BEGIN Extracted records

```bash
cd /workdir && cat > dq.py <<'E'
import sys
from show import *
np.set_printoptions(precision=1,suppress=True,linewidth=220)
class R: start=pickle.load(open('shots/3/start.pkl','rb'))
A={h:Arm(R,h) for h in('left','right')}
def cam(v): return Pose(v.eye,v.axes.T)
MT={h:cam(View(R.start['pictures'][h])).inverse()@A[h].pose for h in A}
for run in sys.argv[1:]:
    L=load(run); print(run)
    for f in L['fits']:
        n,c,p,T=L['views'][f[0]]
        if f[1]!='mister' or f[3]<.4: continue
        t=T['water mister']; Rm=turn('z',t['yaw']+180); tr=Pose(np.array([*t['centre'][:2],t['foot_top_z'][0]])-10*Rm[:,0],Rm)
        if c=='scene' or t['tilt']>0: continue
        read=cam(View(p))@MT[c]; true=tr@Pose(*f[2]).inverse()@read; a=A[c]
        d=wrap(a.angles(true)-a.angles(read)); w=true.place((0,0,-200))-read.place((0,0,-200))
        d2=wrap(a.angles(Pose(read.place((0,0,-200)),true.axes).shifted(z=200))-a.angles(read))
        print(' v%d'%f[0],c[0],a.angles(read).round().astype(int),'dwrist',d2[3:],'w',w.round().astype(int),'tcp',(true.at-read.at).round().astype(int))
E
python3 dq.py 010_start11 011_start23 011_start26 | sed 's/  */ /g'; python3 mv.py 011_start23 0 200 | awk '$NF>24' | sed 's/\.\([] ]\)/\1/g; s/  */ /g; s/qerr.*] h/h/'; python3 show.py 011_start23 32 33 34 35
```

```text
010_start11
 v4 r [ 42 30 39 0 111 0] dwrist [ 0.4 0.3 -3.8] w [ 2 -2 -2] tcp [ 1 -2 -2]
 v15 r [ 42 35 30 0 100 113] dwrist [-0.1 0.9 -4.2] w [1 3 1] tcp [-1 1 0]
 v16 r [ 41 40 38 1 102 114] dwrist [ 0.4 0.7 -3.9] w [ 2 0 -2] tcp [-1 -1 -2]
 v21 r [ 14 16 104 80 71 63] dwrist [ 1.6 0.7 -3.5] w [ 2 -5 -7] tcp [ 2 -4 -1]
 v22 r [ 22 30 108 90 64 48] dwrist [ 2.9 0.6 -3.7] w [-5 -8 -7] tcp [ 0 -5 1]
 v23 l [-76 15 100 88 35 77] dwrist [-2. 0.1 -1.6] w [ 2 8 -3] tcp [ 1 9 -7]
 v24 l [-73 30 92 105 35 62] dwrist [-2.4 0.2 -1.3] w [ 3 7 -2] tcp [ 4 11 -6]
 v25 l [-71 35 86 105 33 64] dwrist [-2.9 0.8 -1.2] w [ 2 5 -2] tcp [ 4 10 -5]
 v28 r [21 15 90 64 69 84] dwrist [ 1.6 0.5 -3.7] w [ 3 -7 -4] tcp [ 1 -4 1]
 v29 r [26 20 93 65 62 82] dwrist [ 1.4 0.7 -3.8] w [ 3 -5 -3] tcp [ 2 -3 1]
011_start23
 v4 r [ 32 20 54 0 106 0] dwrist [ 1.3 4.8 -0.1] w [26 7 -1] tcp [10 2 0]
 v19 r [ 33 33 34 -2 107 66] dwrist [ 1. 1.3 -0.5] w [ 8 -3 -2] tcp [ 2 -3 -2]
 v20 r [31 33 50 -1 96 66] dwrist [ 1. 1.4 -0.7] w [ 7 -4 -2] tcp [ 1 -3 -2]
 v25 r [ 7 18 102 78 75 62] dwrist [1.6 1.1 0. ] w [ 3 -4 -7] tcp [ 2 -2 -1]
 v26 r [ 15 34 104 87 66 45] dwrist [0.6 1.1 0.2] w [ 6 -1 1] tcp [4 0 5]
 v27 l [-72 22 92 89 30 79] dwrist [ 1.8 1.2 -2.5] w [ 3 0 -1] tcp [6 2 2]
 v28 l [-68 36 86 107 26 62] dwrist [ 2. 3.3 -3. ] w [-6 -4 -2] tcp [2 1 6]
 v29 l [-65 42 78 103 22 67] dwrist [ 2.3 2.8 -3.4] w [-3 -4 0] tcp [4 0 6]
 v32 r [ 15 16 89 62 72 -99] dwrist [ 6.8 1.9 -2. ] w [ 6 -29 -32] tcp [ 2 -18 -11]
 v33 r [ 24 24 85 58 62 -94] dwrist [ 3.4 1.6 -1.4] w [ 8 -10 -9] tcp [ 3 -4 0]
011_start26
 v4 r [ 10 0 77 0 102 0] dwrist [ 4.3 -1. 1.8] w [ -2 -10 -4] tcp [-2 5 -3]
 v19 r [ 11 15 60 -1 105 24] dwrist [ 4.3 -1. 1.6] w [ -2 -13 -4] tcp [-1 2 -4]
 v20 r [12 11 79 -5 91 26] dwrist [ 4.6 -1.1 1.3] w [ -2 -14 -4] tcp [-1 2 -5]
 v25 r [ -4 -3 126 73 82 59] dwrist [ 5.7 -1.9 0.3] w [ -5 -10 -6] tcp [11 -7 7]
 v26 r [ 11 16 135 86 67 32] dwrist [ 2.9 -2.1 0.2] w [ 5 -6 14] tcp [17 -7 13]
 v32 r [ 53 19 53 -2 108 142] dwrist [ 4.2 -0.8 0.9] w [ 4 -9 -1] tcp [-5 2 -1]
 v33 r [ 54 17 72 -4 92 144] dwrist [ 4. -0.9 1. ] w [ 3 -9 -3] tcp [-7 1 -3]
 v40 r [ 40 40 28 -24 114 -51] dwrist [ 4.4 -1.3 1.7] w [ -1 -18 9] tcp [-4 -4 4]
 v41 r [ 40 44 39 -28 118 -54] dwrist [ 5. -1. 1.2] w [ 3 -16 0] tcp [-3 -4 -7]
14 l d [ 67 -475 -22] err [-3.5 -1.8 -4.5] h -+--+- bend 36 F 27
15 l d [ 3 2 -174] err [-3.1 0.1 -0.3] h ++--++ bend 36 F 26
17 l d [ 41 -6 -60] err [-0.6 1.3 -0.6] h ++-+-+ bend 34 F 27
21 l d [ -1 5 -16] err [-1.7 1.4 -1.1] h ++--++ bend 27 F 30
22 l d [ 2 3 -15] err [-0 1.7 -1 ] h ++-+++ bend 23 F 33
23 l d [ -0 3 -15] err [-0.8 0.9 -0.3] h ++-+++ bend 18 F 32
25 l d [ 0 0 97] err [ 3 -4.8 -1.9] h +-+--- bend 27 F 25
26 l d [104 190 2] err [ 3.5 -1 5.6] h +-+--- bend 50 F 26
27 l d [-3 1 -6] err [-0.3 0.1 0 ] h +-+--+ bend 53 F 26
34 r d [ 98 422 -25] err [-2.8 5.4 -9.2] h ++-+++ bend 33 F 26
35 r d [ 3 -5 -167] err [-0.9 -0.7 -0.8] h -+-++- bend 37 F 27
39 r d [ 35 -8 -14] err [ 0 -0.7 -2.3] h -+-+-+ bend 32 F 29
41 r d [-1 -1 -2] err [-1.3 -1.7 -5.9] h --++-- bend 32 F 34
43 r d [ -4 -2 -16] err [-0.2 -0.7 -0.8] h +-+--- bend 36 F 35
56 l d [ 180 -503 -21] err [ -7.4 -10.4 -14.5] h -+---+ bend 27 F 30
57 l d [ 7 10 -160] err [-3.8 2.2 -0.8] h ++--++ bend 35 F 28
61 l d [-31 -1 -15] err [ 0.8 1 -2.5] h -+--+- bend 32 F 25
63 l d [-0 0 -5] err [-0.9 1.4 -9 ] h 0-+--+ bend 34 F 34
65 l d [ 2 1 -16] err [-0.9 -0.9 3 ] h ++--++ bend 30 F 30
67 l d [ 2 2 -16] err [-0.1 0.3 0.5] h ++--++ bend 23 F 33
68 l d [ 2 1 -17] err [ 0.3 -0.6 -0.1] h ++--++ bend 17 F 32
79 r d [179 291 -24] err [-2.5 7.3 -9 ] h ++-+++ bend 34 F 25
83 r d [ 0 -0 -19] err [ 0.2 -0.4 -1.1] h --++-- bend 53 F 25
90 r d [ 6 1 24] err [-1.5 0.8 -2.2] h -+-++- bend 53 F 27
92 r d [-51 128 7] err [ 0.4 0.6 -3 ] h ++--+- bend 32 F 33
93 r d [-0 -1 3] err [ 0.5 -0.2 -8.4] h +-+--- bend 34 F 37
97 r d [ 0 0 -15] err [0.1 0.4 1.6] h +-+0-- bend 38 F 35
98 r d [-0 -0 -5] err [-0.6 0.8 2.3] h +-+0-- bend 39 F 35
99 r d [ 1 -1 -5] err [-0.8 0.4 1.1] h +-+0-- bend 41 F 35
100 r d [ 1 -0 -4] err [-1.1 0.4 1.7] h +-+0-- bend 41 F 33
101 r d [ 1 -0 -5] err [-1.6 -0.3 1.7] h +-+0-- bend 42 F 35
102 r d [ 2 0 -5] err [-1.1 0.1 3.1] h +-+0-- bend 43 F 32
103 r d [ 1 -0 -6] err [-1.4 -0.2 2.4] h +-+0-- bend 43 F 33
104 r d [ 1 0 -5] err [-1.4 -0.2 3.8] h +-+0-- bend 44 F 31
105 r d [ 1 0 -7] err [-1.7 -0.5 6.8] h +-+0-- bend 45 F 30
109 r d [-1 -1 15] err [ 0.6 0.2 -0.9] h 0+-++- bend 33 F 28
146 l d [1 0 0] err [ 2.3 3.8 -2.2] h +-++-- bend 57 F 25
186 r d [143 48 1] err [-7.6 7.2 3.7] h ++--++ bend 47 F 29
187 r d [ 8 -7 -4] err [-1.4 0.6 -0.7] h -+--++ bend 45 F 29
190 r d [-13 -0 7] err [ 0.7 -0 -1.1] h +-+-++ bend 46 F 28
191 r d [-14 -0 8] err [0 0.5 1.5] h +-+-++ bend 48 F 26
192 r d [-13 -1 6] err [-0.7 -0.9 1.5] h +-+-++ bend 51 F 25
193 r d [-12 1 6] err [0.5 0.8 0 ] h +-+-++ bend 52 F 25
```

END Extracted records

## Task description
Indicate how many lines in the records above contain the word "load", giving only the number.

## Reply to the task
2